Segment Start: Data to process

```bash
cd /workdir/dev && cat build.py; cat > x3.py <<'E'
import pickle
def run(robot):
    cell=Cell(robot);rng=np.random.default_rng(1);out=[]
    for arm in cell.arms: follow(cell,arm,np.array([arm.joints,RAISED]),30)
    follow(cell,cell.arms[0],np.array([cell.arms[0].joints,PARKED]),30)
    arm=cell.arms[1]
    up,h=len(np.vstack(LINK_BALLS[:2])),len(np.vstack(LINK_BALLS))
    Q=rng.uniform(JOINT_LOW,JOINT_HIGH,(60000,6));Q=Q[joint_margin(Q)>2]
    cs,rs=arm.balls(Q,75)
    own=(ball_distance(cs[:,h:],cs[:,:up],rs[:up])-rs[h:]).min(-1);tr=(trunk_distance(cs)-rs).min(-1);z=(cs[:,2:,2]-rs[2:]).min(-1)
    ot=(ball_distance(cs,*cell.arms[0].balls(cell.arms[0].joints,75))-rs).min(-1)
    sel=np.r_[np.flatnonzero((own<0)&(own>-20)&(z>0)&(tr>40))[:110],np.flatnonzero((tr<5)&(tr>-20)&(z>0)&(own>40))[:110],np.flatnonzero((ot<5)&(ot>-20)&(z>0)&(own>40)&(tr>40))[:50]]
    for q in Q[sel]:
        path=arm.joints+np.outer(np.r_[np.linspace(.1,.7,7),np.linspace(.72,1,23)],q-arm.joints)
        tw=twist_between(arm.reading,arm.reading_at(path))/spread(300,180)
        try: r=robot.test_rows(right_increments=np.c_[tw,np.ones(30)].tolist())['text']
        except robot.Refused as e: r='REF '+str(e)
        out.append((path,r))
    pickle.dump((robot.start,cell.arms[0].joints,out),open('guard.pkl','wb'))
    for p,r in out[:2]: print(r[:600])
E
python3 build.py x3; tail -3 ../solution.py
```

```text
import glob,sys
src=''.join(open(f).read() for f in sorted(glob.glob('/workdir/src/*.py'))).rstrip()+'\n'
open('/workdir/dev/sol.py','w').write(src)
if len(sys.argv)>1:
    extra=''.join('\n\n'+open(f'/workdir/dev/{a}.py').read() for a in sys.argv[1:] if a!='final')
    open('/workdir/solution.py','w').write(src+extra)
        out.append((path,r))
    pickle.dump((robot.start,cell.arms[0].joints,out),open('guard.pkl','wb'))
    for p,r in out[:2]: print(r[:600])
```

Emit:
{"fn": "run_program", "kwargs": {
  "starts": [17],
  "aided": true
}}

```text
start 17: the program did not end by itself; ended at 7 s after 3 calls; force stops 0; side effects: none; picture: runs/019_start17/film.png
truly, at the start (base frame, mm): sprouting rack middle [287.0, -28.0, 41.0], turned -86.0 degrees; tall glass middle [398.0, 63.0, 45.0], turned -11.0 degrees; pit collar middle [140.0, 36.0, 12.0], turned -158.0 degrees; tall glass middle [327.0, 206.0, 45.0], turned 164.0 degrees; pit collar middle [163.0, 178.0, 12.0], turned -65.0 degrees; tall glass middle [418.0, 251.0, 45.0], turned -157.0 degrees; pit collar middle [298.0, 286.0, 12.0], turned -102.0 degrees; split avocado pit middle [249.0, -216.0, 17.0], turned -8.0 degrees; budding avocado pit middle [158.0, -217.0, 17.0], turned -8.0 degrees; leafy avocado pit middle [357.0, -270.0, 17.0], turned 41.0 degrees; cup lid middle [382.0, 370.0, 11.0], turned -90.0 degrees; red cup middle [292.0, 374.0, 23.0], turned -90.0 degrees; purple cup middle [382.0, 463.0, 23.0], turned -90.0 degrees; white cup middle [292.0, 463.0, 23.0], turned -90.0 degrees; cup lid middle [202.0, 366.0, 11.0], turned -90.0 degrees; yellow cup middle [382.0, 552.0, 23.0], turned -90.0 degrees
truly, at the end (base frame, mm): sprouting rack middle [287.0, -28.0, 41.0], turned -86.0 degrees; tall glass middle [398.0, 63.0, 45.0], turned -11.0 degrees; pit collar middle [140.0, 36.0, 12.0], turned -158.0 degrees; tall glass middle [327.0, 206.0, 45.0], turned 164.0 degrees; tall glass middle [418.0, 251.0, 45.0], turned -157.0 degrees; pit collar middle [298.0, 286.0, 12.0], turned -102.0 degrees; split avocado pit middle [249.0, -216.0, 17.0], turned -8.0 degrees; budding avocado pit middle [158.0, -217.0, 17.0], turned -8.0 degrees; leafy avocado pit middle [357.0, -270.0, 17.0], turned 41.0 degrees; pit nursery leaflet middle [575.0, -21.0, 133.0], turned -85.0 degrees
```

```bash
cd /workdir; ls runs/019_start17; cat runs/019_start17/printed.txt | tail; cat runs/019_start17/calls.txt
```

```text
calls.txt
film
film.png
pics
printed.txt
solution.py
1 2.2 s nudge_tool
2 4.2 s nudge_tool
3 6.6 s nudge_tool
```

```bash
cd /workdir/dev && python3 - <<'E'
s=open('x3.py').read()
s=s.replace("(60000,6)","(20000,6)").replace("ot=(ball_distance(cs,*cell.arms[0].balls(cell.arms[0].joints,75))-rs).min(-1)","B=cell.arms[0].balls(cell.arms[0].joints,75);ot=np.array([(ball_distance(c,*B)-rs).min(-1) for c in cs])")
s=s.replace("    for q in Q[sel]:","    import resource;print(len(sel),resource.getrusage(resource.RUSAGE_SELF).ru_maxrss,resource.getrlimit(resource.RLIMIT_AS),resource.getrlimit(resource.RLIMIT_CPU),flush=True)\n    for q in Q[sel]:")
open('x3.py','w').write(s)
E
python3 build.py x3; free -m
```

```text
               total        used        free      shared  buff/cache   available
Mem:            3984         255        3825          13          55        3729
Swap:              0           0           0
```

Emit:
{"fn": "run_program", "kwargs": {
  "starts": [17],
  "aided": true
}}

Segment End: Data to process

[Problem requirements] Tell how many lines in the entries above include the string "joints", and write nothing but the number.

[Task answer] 7